O valor do Bitcoin resulta da sua escassez, das caraterísticas de segurança e do consenso alargado do mercado. A oferta máxima está limitada a 21 milhões de moedas—o que impede inflação—à semelhança da raridade do ouro. A tecnologia blockchain garante transações imutáveis e altamente seguras. Mais de uma década de validação de mercado consolidou o reconhecimento do Bitcoin como “ouro digital”, impulsionando a valorização do preço.

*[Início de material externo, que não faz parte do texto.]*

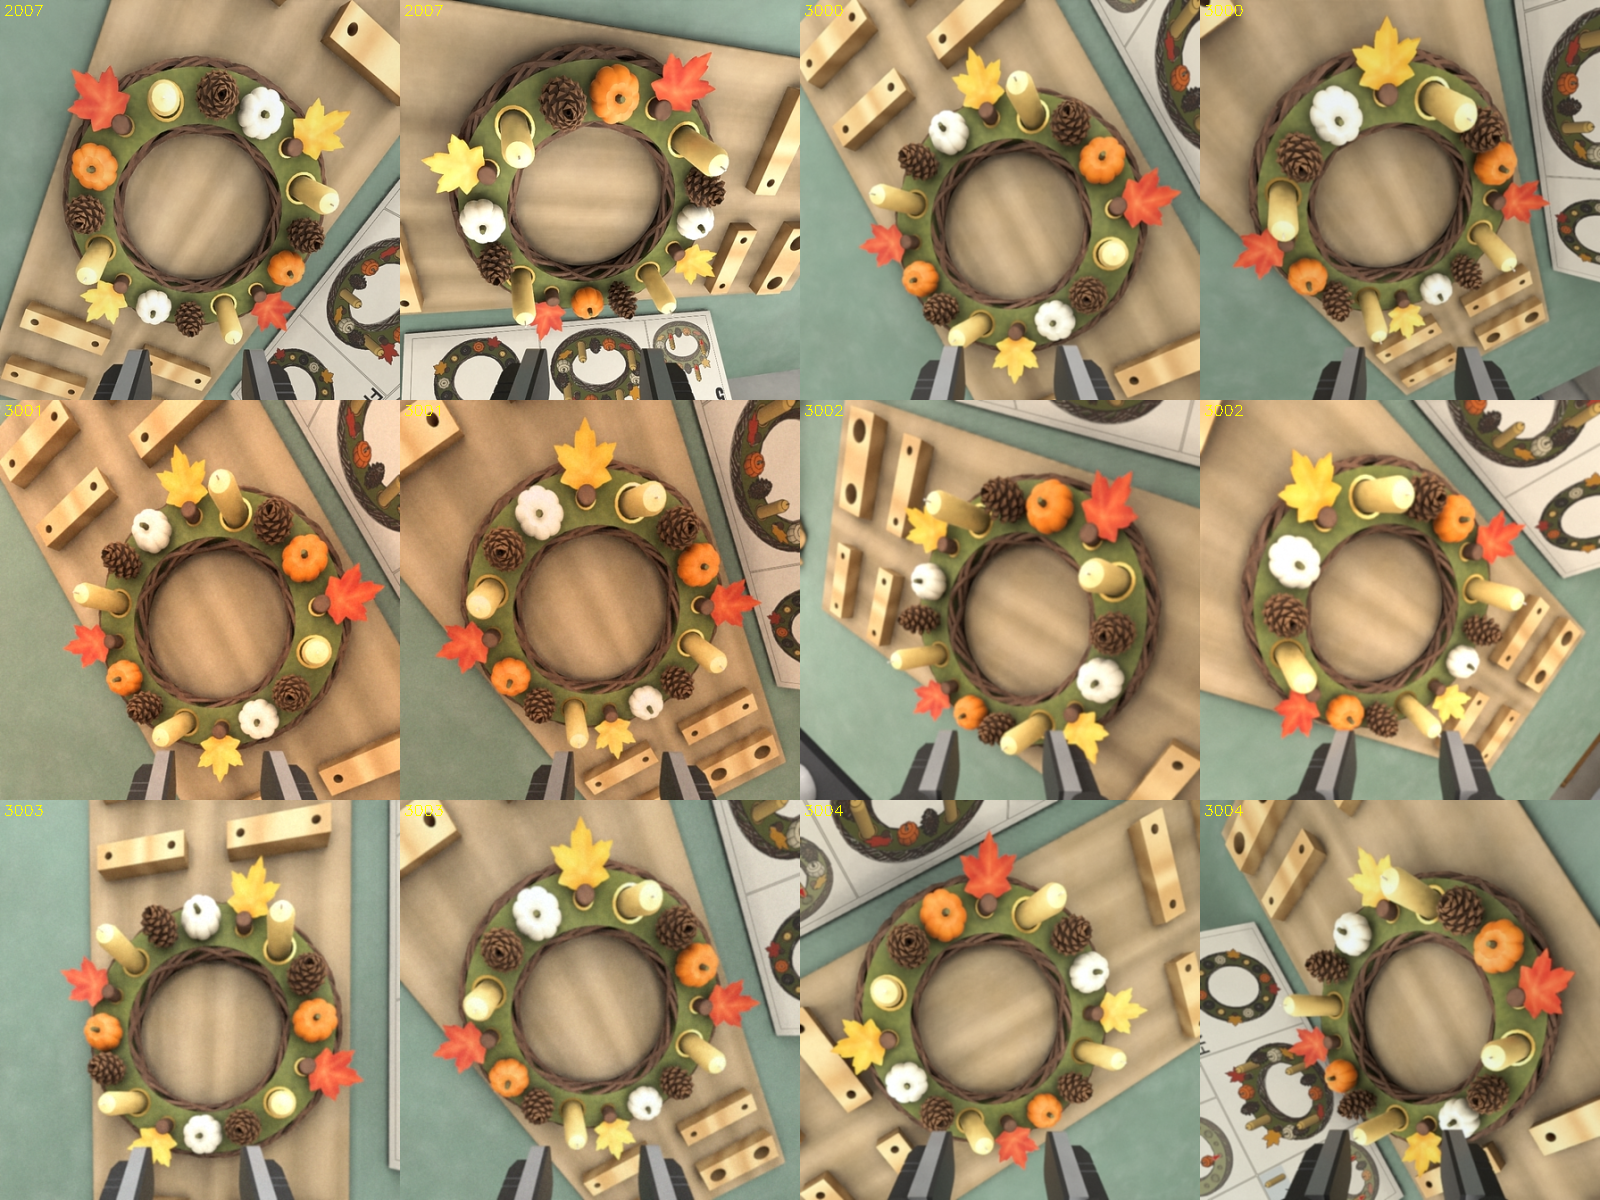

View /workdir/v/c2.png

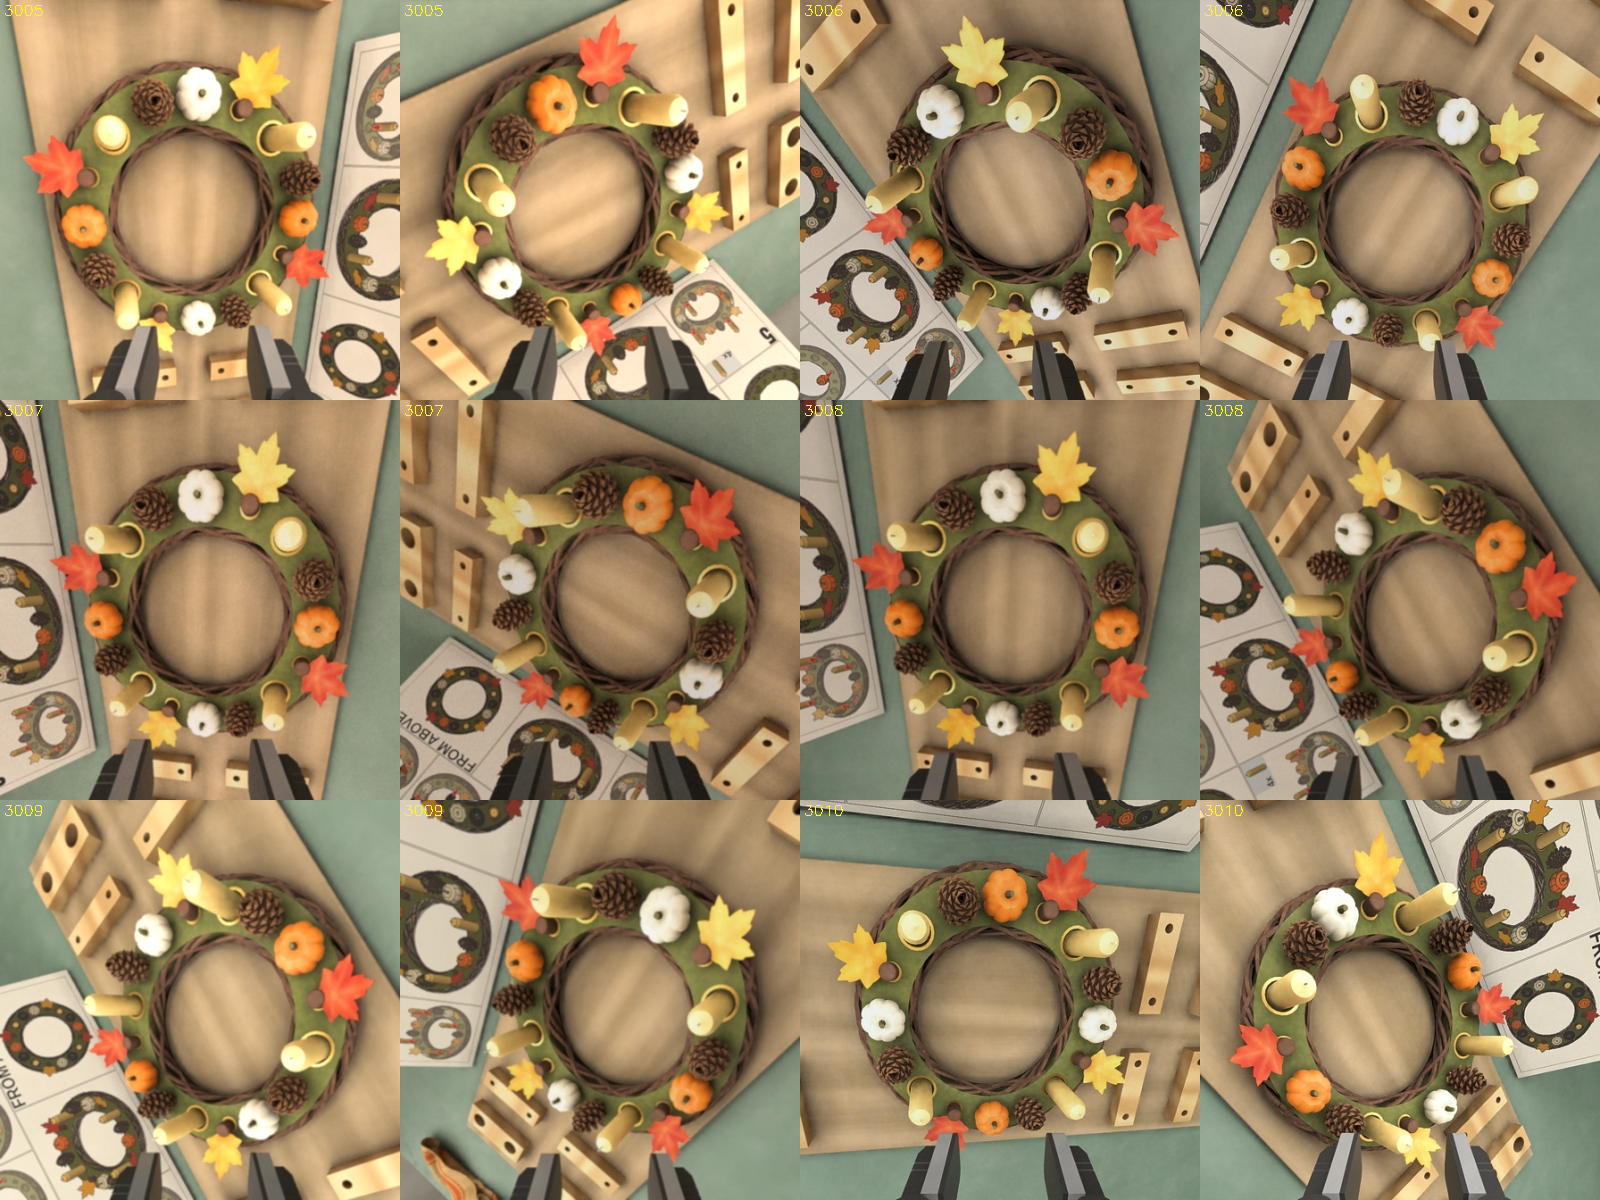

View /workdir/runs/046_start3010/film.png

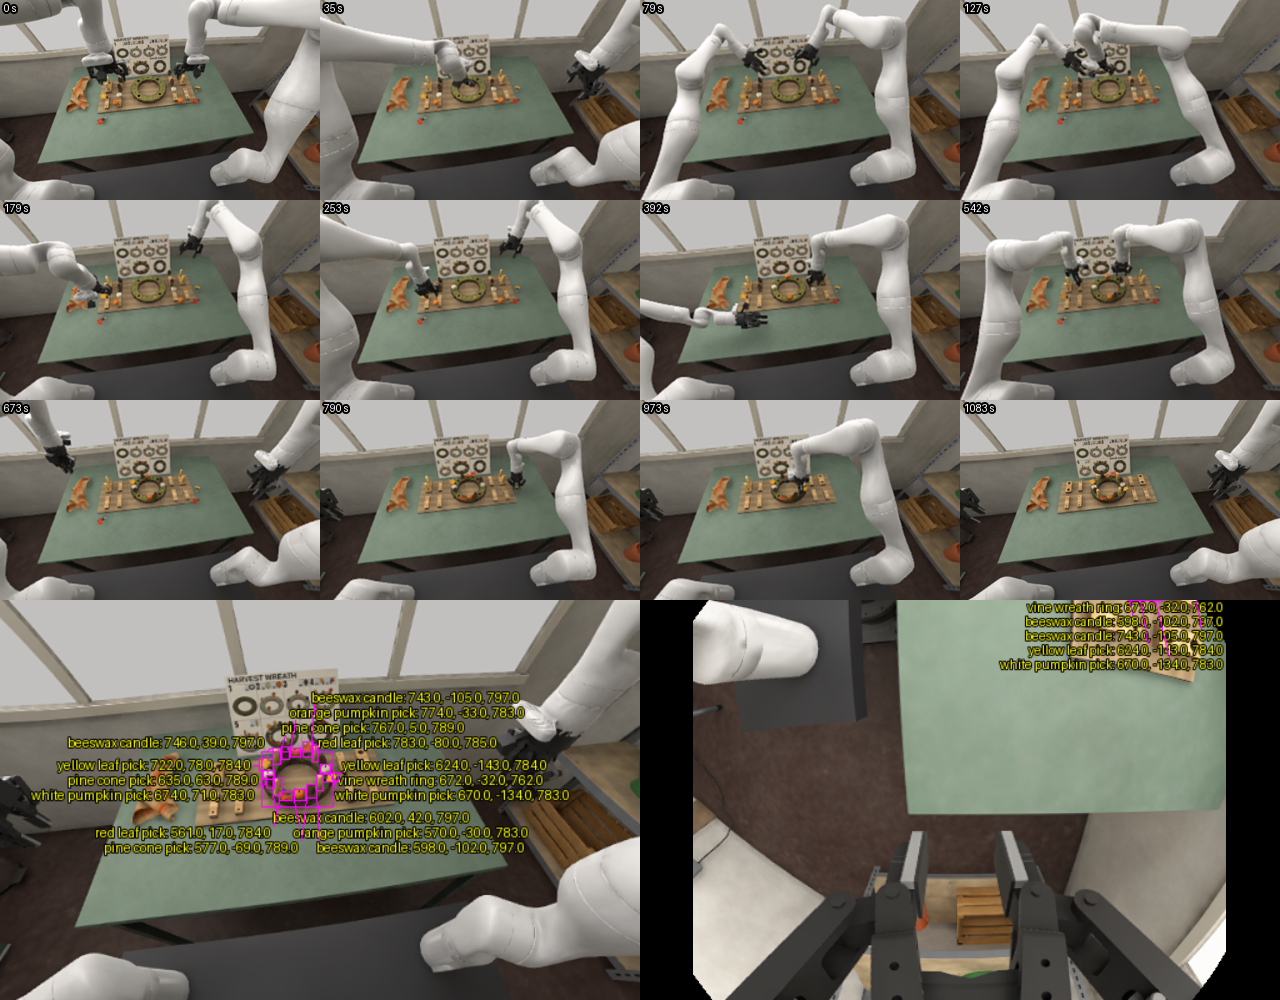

O preço do Bitcoin é estabelecido pela oferta e procura do mercado—tal como ações ou matérias-primas. Os preços sobem quando há mais compradores do que vendedores; descem quando predominam os vendedores. Entre os fatores influentes estão tendências macroeconómicas, desenvolvimentos regulatórios, avanços tecnológicos e o sentimento do mercado. Na Gate ou noutras plataformas pode acompanhar preços globais em tempo real para o Bitcoin; podem existir pequenas diferenças regionais.
O valor do Bitcoin depende do consenso contínuo do mercado. Em teoria, se todos deixassem de lhe atribuir valor, o preço poderia aproximar-se de zero—mas tal cenário é altamente improvável. Atualmente, o Bitcoin é uma opção relevante na alocação global de ativos; investidores institucionais e bancos centrais monitorizam-no cada vez mais. A volatilidade do preço é um risco—novos investidores devem avaliar cuidadosamente a sua tolerância ao risco antes de investir e evitar aplicar mais do que podem suportar perder.
Existem duas formas principais de potencialmente obter rendimentos ao deter Bitcoin: valorização do capital—comprar a um preço baixo e vender mais caro; ou ganhar juros através de programas de empréstimo ou staking. Note que a valorização do preço é incerta; resultados passados não garantem retornos futuros. A Gate disponibiliza vários produtos de rendimento—deve informar-se detalhadamente antes de participar para evitar perdas por desconhecimento.
Depende do seu perfil de investimento e tolerância ao risco. Detentores a longo prazo acreditam no potencial futuro do Bitcoin e preocupam-se menos com a volatilidade de curto prazo; traders de curto prazo procuram ganhos com as oscilações de preço, mas exigem mais conhecimento e experiência. Normalmente, recomenda-se aos principiantes começar com pequenos montantes mantidos a longo prazo—utilizar plataformas como a Gate para aprender os processos de compra e venda antes de avançar para estratégias mais sofisticadas.